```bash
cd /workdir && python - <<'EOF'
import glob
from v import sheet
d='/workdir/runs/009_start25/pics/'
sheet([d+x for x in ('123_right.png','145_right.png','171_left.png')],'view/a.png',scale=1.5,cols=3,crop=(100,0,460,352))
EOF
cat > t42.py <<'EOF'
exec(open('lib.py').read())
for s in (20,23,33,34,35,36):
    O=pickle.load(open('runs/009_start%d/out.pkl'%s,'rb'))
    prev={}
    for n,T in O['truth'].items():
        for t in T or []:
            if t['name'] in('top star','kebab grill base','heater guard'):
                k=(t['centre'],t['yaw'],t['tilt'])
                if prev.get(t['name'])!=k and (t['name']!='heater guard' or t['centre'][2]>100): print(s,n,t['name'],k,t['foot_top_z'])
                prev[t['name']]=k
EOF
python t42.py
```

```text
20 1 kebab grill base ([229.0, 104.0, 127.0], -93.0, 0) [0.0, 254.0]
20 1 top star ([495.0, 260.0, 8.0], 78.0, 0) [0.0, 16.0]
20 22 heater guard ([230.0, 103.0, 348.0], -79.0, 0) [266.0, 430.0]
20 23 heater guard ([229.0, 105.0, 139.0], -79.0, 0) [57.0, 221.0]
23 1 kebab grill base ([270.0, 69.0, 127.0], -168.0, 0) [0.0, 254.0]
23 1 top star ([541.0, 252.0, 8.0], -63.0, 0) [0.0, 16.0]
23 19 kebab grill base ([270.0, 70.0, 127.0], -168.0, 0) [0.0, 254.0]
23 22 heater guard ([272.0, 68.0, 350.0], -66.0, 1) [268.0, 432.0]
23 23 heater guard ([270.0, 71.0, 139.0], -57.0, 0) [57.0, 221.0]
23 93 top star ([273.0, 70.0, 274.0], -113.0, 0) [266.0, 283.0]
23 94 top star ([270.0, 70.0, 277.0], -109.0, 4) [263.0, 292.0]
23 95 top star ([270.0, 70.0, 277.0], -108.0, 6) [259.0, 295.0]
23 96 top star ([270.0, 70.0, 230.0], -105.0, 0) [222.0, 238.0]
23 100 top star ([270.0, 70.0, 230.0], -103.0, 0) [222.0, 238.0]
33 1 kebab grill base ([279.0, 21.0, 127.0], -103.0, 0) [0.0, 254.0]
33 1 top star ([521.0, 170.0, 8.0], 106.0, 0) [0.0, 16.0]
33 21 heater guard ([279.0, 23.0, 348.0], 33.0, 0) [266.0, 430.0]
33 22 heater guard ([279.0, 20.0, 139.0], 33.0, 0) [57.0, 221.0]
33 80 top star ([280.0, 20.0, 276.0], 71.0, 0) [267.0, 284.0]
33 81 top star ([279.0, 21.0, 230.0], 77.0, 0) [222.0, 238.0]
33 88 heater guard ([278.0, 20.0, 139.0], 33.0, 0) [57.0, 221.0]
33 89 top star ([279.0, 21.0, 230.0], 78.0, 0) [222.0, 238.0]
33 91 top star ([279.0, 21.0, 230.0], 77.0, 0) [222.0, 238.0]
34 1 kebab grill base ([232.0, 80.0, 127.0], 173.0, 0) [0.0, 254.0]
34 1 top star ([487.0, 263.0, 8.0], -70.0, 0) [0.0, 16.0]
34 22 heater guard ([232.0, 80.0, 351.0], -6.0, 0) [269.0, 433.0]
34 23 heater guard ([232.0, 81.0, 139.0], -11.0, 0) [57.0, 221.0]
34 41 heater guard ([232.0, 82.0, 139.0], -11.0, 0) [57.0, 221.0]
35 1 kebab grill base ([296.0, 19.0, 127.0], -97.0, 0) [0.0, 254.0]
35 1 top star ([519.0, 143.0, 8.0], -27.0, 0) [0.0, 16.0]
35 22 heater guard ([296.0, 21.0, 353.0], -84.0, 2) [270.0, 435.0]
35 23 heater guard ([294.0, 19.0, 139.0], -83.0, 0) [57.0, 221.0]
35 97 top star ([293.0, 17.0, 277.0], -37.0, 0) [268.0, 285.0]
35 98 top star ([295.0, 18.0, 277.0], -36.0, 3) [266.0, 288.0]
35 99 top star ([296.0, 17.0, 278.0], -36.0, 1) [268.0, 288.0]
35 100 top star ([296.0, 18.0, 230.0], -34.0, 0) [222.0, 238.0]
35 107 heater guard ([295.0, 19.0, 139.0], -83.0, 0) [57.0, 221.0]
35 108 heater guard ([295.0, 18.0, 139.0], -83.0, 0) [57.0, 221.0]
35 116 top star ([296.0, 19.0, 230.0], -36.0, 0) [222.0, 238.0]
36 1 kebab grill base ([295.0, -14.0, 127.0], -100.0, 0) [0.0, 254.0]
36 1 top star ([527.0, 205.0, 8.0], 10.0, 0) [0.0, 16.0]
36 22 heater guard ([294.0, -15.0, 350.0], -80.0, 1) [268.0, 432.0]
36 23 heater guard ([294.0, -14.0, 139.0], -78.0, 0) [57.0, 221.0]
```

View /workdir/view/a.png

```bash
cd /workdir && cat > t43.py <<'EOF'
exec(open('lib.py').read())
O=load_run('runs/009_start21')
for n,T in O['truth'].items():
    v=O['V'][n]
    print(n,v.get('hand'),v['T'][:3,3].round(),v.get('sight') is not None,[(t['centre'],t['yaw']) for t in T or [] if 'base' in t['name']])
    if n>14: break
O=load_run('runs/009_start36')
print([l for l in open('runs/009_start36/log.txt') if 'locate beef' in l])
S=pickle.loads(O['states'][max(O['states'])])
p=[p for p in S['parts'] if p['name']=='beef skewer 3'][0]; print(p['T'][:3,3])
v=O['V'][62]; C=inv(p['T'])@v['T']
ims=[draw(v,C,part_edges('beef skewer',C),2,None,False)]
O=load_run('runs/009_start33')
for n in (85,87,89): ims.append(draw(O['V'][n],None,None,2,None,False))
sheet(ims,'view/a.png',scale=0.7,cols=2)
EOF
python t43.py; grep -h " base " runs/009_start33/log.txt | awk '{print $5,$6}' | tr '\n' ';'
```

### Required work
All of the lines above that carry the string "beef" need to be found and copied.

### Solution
print([l for l in open('runs/009_start36/log.txt') if 'locate beef' in l])
p=[p for p in S['parts'] if p['name']=='beef skewer 3'][0]; print(p['T'][:3,3])
ims=[draw(v,C,part_edges('beef skewer',C),2,None,False)]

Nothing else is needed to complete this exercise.